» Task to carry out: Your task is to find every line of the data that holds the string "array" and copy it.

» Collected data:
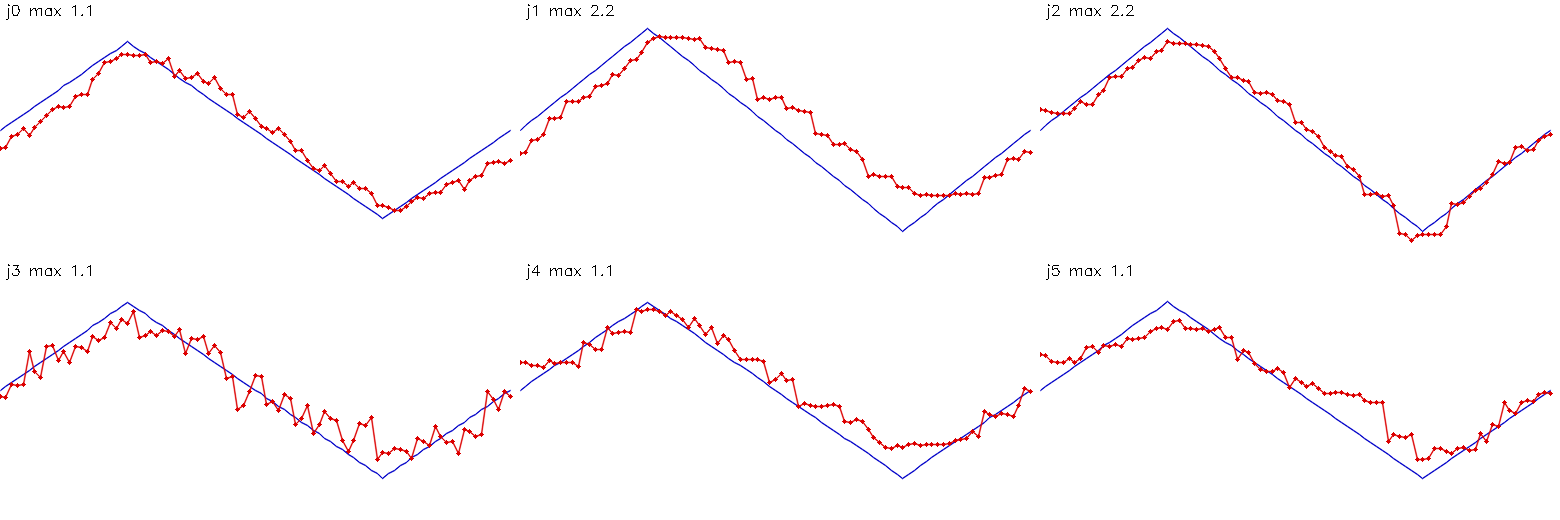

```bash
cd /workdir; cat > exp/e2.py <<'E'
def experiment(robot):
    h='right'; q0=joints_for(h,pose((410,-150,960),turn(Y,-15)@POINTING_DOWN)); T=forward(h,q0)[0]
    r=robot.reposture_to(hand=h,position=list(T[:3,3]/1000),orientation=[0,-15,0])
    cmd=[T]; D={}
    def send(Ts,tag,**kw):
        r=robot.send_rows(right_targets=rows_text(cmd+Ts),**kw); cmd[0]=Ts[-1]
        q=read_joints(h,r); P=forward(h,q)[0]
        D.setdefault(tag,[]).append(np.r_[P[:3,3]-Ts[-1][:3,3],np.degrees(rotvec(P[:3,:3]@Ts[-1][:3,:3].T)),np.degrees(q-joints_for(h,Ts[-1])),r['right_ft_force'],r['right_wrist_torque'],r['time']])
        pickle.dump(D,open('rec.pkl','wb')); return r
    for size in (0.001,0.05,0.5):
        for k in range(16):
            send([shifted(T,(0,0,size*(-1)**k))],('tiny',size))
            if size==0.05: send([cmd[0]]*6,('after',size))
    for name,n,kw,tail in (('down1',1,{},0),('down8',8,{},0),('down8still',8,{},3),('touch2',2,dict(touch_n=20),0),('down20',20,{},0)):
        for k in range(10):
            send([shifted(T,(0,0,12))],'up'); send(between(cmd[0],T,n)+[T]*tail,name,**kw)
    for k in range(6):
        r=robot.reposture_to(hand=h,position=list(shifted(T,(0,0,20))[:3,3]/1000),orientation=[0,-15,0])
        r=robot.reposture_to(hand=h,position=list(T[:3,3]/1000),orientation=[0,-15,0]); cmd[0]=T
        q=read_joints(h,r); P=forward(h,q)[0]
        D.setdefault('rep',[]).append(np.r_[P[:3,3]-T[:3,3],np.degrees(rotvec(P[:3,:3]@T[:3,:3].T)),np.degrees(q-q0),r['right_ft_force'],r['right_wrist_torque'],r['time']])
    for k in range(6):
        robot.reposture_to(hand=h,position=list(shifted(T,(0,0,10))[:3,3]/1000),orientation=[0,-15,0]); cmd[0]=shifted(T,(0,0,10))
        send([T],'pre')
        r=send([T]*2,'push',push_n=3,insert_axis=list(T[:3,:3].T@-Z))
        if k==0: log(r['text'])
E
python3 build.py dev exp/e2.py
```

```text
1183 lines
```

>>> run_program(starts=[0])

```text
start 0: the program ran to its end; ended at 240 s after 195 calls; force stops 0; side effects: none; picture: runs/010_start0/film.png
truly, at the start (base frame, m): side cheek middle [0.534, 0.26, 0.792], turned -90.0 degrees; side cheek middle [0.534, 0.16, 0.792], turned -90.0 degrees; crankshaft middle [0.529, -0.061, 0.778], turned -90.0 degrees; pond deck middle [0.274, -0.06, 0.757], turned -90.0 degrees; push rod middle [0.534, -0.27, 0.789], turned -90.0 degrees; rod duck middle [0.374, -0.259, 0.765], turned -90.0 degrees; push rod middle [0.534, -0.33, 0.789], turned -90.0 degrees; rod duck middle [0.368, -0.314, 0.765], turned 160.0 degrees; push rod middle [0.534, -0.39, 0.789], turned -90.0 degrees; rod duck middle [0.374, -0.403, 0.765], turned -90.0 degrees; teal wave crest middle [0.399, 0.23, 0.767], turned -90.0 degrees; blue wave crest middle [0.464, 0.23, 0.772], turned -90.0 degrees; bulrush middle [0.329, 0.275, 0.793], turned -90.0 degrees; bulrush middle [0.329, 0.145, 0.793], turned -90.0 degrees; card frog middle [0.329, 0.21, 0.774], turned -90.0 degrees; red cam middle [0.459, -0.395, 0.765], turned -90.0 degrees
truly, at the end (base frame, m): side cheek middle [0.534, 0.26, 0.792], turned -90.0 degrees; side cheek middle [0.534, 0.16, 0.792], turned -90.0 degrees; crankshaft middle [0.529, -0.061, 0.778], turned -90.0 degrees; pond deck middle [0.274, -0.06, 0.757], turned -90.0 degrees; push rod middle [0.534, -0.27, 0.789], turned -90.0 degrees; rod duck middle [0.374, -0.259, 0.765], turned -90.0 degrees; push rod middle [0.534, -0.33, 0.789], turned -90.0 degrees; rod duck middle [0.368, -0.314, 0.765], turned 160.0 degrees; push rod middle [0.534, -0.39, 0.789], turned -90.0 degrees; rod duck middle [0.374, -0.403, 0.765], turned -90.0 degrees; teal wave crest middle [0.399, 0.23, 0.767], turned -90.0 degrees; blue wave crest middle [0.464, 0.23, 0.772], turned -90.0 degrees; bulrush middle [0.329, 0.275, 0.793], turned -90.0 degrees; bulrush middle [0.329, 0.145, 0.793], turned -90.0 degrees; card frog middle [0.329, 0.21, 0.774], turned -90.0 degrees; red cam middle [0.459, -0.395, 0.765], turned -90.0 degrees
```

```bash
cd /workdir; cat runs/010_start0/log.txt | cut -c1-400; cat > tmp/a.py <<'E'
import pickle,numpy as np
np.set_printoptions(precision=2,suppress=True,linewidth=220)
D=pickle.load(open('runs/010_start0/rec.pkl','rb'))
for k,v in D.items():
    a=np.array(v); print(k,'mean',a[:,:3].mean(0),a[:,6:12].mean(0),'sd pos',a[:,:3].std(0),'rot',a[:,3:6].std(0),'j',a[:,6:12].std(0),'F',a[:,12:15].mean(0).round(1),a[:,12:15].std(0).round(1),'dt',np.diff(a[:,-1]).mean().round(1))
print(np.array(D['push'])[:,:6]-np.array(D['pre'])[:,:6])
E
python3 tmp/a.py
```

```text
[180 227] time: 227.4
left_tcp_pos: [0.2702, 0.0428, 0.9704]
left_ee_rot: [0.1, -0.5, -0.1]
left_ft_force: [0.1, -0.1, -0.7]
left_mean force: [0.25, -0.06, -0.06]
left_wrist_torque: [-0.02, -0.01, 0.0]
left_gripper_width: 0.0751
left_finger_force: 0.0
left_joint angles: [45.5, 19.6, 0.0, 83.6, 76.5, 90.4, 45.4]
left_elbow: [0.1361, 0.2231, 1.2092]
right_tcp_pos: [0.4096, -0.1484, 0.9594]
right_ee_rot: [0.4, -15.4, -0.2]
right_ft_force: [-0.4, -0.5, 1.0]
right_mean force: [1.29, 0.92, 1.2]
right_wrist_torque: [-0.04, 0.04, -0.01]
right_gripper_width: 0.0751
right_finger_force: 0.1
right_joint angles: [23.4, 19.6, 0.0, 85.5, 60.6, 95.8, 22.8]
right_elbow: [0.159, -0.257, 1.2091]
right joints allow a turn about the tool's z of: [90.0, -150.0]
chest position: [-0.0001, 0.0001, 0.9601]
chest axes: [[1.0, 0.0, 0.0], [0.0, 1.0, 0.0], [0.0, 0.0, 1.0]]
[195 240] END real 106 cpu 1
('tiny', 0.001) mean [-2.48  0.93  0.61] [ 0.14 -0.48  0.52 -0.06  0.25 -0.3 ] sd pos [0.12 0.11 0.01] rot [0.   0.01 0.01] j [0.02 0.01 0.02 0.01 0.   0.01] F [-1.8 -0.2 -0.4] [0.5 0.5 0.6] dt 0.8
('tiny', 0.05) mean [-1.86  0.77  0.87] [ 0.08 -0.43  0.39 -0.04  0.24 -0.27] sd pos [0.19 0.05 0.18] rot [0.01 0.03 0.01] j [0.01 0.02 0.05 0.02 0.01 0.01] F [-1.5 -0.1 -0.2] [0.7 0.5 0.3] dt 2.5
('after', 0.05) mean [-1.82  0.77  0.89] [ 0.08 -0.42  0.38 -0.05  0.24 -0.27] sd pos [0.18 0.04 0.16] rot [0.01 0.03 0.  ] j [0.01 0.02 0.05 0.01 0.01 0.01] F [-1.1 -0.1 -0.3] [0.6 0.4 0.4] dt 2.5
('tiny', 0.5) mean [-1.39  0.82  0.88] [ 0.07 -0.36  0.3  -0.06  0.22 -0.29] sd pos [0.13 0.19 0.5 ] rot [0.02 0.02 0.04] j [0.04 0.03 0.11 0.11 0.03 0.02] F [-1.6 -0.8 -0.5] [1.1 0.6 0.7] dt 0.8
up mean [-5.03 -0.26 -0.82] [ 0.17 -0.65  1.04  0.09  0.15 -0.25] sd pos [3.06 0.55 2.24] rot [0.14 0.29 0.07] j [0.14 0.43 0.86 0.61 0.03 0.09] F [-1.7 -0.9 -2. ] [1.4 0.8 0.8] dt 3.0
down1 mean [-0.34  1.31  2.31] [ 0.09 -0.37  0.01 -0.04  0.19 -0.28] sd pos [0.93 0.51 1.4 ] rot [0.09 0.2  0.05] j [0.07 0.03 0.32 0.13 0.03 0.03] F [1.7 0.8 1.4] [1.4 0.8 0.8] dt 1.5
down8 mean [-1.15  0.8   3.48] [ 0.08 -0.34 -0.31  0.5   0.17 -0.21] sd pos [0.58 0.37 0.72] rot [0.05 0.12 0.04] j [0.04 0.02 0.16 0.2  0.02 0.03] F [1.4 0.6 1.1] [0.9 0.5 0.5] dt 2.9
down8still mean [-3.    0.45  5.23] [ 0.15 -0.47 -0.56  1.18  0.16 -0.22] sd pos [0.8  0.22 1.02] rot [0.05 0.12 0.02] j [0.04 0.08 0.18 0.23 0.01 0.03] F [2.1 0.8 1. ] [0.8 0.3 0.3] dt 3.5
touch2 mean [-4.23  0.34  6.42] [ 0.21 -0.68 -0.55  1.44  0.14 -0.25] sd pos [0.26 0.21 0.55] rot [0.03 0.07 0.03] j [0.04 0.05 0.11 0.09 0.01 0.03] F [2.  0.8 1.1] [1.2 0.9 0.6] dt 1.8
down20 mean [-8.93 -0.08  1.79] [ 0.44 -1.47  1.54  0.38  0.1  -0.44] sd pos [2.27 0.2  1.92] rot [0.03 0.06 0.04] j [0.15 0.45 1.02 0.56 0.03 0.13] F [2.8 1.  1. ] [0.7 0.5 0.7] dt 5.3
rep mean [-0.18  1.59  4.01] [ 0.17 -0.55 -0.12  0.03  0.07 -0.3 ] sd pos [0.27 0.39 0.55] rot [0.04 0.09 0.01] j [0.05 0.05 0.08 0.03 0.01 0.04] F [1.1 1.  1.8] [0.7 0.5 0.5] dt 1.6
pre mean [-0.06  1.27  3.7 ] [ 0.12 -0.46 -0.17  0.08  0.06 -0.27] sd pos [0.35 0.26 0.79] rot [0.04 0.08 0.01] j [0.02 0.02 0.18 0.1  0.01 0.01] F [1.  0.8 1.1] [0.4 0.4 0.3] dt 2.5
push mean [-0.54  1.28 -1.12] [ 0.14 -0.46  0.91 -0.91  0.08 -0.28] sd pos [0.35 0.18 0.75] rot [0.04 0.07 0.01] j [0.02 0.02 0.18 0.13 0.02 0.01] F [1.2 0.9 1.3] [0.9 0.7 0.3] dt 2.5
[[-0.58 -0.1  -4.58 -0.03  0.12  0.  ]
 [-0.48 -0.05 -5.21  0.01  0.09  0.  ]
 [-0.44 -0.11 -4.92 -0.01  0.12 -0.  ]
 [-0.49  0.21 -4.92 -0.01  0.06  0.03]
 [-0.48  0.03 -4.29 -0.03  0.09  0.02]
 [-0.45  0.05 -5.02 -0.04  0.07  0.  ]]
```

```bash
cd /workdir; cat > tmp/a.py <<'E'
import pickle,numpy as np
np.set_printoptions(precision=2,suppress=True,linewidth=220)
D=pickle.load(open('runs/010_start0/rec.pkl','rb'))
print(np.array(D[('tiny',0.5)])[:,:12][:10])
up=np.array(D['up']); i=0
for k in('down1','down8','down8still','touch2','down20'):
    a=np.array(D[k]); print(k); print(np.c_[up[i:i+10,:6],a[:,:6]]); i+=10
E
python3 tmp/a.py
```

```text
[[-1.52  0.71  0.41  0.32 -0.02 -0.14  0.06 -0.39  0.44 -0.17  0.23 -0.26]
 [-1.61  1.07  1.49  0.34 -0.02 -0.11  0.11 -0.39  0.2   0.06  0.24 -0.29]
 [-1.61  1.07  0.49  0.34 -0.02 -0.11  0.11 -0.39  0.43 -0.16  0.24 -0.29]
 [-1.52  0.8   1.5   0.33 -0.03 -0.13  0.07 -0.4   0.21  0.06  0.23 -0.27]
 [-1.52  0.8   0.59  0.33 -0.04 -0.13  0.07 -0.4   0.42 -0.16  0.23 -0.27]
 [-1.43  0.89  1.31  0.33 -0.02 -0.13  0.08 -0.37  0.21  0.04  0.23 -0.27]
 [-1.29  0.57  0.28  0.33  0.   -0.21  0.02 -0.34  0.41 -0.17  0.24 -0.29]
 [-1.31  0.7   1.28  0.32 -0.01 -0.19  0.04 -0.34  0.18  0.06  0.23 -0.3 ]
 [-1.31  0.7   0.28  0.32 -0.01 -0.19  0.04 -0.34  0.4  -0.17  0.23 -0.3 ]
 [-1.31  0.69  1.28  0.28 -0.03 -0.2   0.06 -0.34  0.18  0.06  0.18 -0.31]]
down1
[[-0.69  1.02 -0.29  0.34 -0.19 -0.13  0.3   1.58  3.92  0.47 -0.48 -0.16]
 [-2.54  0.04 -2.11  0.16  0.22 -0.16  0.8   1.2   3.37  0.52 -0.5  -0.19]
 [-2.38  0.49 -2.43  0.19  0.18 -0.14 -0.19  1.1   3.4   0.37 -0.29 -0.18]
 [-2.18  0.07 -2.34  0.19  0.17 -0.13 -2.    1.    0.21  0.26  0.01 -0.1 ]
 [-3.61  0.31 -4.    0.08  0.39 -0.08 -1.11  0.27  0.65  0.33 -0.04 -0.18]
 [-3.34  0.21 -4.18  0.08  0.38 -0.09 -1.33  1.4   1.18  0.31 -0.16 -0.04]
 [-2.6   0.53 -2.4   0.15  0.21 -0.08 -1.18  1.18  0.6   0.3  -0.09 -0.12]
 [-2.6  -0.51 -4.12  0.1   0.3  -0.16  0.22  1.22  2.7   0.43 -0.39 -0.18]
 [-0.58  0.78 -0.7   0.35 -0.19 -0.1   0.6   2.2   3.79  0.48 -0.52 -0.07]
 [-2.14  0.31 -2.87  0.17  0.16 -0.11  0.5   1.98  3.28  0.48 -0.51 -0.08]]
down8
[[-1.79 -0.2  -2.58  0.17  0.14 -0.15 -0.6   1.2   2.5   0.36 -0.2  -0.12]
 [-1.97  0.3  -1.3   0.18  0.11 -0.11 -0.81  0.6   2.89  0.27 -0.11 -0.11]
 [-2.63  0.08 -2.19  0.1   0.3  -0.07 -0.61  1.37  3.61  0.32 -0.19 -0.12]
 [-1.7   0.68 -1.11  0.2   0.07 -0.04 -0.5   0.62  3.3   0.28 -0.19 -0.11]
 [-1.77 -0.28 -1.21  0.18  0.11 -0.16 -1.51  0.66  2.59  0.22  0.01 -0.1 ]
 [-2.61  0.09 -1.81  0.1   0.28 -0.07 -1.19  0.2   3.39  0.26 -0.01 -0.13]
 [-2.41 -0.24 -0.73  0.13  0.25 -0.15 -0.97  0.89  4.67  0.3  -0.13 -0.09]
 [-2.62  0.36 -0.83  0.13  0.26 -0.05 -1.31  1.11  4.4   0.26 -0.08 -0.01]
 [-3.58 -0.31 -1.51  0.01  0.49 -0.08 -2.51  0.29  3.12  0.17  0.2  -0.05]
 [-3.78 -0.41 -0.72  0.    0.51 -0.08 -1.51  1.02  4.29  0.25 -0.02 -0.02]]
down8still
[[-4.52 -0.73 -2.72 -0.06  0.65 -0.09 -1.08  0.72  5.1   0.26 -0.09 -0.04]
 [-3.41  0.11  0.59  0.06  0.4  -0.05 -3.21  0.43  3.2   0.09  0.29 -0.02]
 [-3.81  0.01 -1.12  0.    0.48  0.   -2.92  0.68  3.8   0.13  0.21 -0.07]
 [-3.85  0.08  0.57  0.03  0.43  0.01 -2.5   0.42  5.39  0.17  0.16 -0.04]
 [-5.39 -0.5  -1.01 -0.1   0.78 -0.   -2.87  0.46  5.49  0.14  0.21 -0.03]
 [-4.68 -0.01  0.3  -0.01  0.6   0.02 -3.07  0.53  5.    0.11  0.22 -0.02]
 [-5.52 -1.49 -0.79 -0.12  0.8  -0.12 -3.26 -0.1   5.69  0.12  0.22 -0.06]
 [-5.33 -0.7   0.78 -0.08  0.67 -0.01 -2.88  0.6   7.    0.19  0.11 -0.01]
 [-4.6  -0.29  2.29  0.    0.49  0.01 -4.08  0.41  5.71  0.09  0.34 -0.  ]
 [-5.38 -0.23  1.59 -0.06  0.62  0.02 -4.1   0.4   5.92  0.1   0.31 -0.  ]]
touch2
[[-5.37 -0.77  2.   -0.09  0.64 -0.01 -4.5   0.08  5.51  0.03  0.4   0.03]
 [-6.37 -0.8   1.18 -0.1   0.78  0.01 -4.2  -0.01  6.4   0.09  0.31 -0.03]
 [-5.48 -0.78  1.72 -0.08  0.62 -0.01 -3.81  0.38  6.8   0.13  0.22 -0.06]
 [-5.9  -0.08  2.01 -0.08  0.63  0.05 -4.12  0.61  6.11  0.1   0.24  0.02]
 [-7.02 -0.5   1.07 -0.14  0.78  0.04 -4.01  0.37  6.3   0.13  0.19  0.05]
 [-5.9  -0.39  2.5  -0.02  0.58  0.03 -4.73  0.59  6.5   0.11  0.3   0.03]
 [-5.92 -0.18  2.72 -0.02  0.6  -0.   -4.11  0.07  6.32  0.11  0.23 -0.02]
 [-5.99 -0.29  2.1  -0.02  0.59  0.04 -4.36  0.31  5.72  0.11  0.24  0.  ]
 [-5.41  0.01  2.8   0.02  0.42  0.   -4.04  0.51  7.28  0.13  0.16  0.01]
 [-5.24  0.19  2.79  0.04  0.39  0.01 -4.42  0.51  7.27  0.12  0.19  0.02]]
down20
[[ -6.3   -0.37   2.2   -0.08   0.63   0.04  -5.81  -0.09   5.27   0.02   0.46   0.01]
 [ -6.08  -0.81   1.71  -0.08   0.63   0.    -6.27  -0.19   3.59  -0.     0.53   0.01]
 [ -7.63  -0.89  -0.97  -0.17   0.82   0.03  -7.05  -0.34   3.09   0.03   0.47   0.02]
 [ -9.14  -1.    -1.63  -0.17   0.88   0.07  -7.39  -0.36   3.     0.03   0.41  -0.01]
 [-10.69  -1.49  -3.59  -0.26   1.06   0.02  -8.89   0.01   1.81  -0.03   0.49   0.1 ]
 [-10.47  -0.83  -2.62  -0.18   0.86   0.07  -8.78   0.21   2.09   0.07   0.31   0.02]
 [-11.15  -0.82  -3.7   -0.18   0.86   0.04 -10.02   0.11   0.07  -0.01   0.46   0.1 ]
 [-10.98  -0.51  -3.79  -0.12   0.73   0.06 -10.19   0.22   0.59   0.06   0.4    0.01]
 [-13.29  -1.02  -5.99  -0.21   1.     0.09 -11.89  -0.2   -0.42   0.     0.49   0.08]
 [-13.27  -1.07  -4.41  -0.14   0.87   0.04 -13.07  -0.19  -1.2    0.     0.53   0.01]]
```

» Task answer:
    a=np.array(v); print(k,'mean',a[:,:3].mean(0),a[:,6:12].mean(0),'sd pos',a[:,:3].std(0),'rot',a[:,3:6].std(0),'j',a[:,6:12].std(0),'F',a[:,12:15].mean(0).round(1),a[:,12:15].std(0).round(1),'dt',np.diff(a[:,-1]).mean().round(1))
print(np.array(D['push'])[:,:6]-np.array(D['pre'])[:,:6])
print(np.array(D[('tiny',0.5)])[:,:12][:10])
up=np.array(D['up']); i=0
    a=np.array(D[k]); print(k); print(np.c_[up[i:i+10,:6],a[:,:6]]); i+=10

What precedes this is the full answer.